Old Stone Fort State Archaeological Park
The Old Stone Fort State Park in Coffee County preserves a prehistoric enclosure consisting of embankments or “walls” constructed of undressed stacked or piled stone covered with earth. They circumscribe a fifty-acre plateau at the forks of the Duck River. These embankments, originally ranging from four to six feet in height, would have a total length of 4,600 feet if continuous; however, they were only constructed where the stream bluffs are not steep. The enclosure also includes a complex entranceway consisting of a ditch, pedestal mounds on either side of the entrance, and interior parallel walls that run perpendicular to the entrance to form a cul-de-sac. The entranceway configuration convinced many early historians and antiquarians that this was a fortification built by early explorers, possibly Welsh or Norse, or the Spanish troops led by Hernando de Soto. These romantic myths were shattered in 1966, however, when archaeologists from the University of Tennessee proved that this enclosure was built 2,000 years ago by prehistoric Native American groups.

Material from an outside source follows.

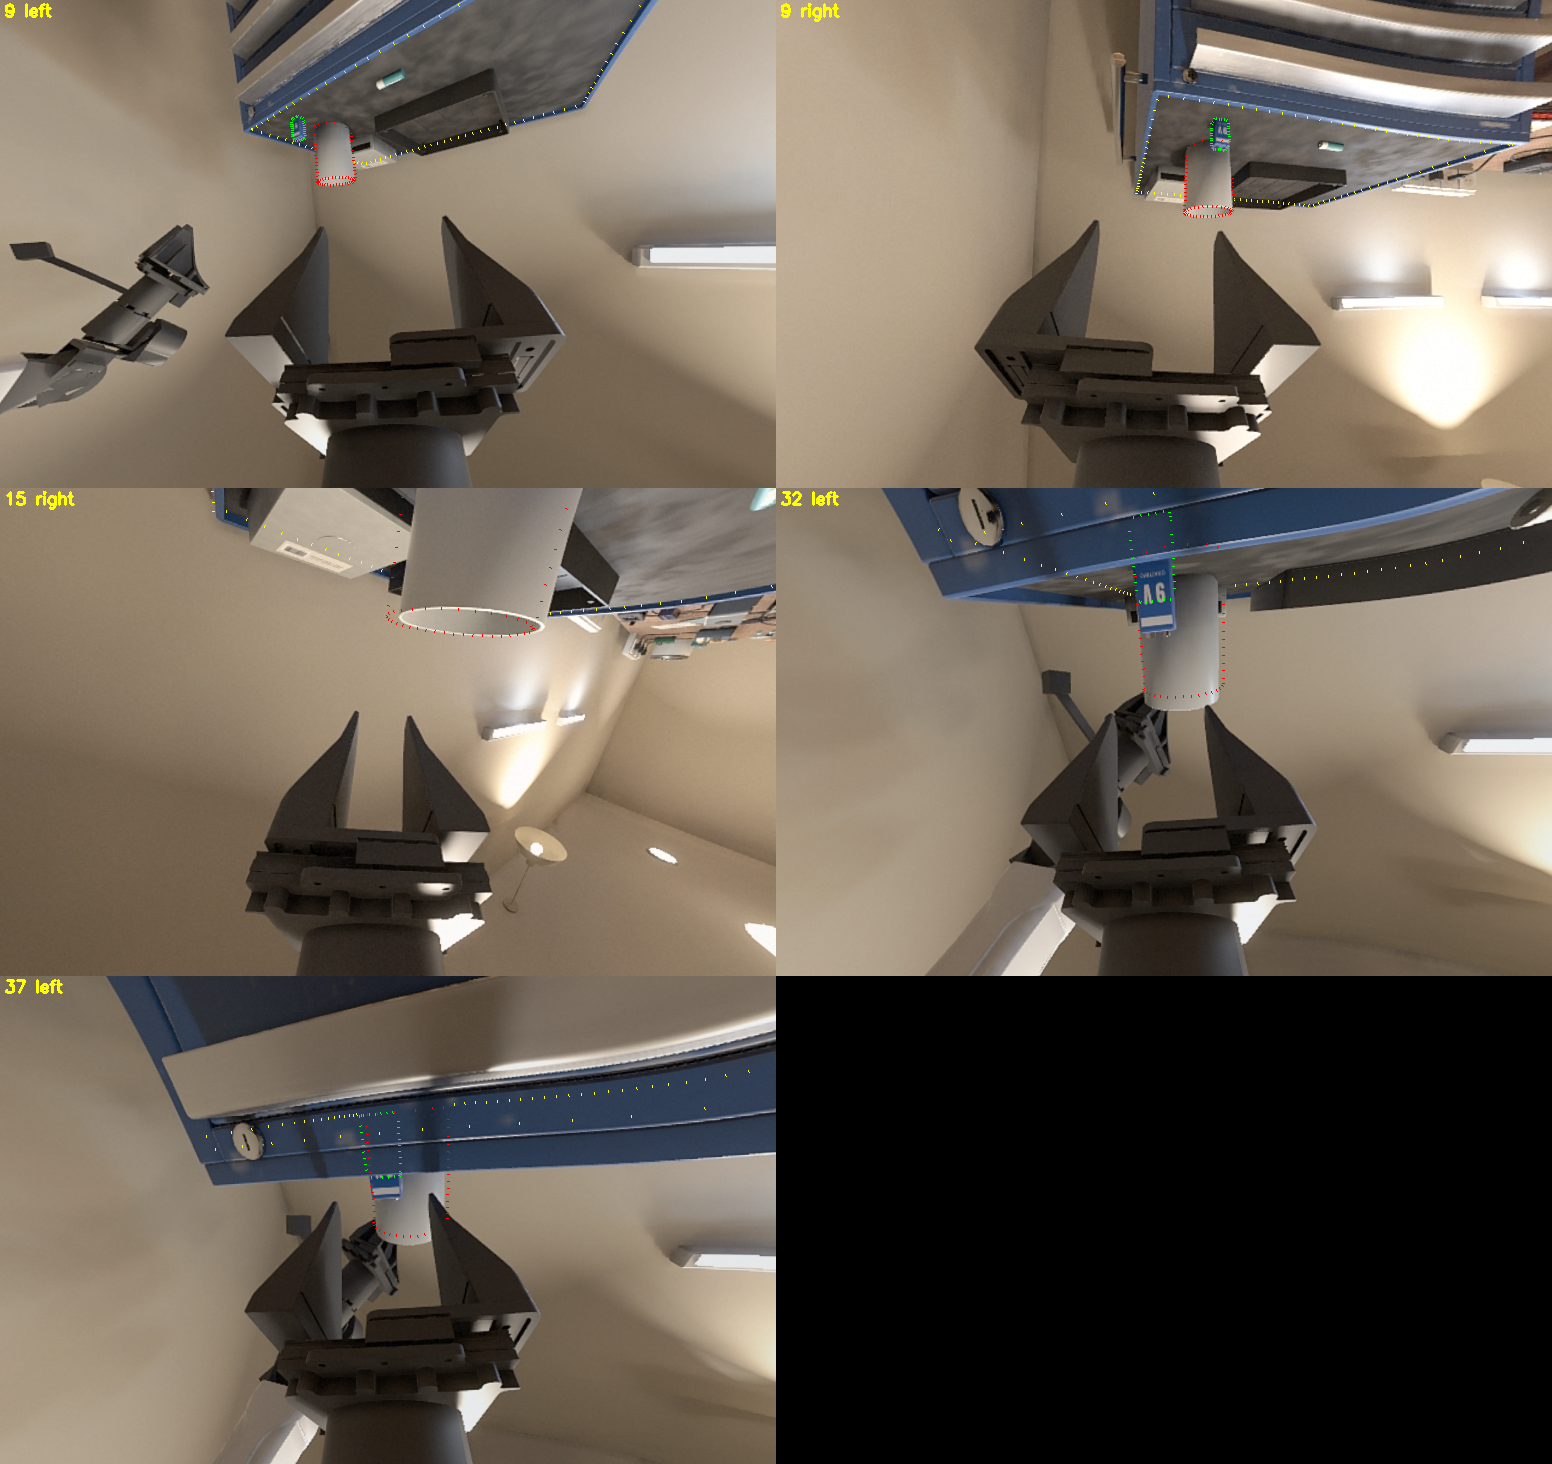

Charcoal recovered from the ditch and embankment provided radiocarbon dates for a sequence of construction phases that span an almost five-hundred-year period, from 80 A.D., when the entrance ditch was dug to 550 A.D., when the cul-de-sac walls were completed. These radiocarbon dates closely correlate with the construction dates of similar hilltop enclosure sites such as Fort Ancient in Warren County, Ohio. The Ohio enclosures are now known to have been constructed by the Hopewell people, a mound-building group of Native Americans who were in contact with cultures in the Southeast during the Middle Woodland period of North American prehistory about two thousand years ago.
Two of these groups that had contact with the Ohio Hopewell people were the McFarland and Owl Hollow cultures of the upper Duck River Valley. Small village sites of these early farming and pottery-making people were excavated by University of Tennessee archaeologists in the nearby Normandy Reservoir before inundation in 1976. As extensive radiocarbon dating from these villages attests, the McFarland people inhabited the upper Duck Valley between 200 B.C. and 200 A.D., with the Owl Hollow people succeeding them between 200 A.D. and 600 A.D. The McFarland culture apparently began constructing the Old Stone Fort in the first century A.D., the enclosure being completed almost five hundred years later by the Owl Hollow culture.
There is now little doubt among anthropologists and archaeologists that the Old Stone Fort was sacred space; however, the actual ceremonial function of this enclosure is still unclear. While a small burial mound may exist outside the walls, there is no direct evidence that the enclosure was used in funerary ritual as were some of the related Hopewell sites in Ohio. The most recent hypothesis is that the Old Stone Fort was some kind of celestial observatory, since the parallel entrance walls seem to point toward the position of the sun at summer solstice.
The Old Stone Fort is now a state archaeological park with an interpretive museum, picnic areas, campgrounds, and playgrounds.